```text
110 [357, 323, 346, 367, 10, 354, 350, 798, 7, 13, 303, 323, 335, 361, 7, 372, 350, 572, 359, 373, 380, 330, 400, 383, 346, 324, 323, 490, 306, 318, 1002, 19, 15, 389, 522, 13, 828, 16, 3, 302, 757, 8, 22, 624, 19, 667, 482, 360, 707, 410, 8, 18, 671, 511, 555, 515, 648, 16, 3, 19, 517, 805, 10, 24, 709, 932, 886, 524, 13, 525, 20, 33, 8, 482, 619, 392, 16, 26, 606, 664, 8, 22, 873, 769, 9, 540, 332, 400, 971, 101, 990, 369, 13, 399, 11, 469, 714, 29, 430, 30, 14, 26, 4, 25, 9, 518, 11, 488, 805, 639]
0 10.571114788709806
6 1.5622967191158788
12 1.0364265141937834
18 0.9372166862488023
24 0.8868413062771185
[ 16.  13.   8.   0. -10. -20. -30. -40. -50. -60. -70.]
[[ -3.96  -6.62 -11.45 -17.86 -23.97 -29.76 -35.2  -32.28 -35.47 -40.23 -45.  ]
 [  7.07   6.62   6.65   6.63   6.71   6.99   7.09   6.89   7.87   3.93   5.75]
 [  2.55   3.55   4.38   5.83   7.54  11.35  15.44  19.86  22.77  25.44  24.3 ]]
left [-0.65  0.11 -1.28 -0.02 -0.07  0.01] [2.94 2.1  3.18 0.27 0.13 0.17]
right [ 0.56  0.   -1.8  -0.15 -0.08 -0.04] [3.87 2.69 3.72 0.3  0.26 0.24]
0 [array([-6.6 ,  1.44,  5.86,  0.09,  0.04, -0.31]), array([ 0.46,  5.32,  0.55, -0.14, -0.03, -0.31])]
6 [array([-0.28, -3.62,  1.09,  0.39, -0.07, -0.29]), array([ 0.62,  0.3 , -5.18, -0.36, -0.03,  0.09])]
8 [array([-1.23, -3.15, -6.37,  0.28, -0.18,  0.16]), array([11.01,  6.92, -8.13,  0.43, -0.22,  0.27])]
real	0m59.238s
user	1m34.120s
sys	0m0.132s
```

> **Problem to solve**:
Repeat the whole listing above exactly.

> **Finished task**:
```text
110 [357, 323, 346, 367, 10, 354, 350, 798, 7, 13, 303, 323, 335, 361, 7, 372, 350, 572, 359, 373, 380, 330, 400, 383, 346, 324, 323, 490, 306, 318, 1002, 19, 15, 389, 522, 13, 828, 16, 3, 302, 757, 8, 22, 624, 19, 667, 482, 360, 707, 410, 8, 18, 671, 511, 555, 515, 648, 16, 3, 19, 517, 805, 10, 24, 709, 932, 886, 524, 13, 525, 20, 33, 8, 482, 619, 392, 16, 26, 606, 664, 8, 22, 873, 769, 9, 540, 332, 400, 971, 101, 990, 369, 13, 399, 11, 469, 714, 29, 430, 30, 14, 26, 4, 25, 9, 518, 11, 488, 805, 639]
0 10.571114788709806
6 1.5622967191158788
12 1.0364265141937834
18 0.9372166862488023
24 0.8868413062771185
[ 16.  13.   8.   0. -10. -20. -30. -40. -50. -60. -70.]
[[ -3.96  -6.62 -11.45 -17.86 -23.97 -29.76 -35.2  -32.28 -35.47 -40.23 -45.  ]
 [  7.07   6.62   6.65   6.63   6.71   6.99   7.09   6.89   7.87   3.93   5.75]
 [  2.55   3.55   4.38   5.83   7.54  11.35  15.44  19.86  22.77  25.44  24.3 ]]
left [-0.65  0.11 -1.28 -0.02 -0.07  0.01] [2.94 2.1  3.18 0.27 0.13 0.17]
right [ 0.56  0.   -1.8  -0.15 -0.08 -0.04] [3.87 2.69 3.72 0.3  0.26 0.24]
0 [array([-6.6 ,  1.44,  5.86,  0.09,  0.04, -0.31]), array([ 0.46,  5.32,  0.55, -0.14, -0.03, -0.31])]
6 [array([-0.28, -3.62,  1.09,  0.39, -0.07, -0.29]), array([ 0.62,  0.3 , -5.18, -0.36, -0.03,  0.09])]
8 [array([-1.23, -3.15, -6.37,  0.28, -0.18,  0.16]), array([11.01,  6.92, -8.13,  0.43, -0.22,  0.27])]
real	0m59.238s
user	1m34.120s
sys	0m0.132s
```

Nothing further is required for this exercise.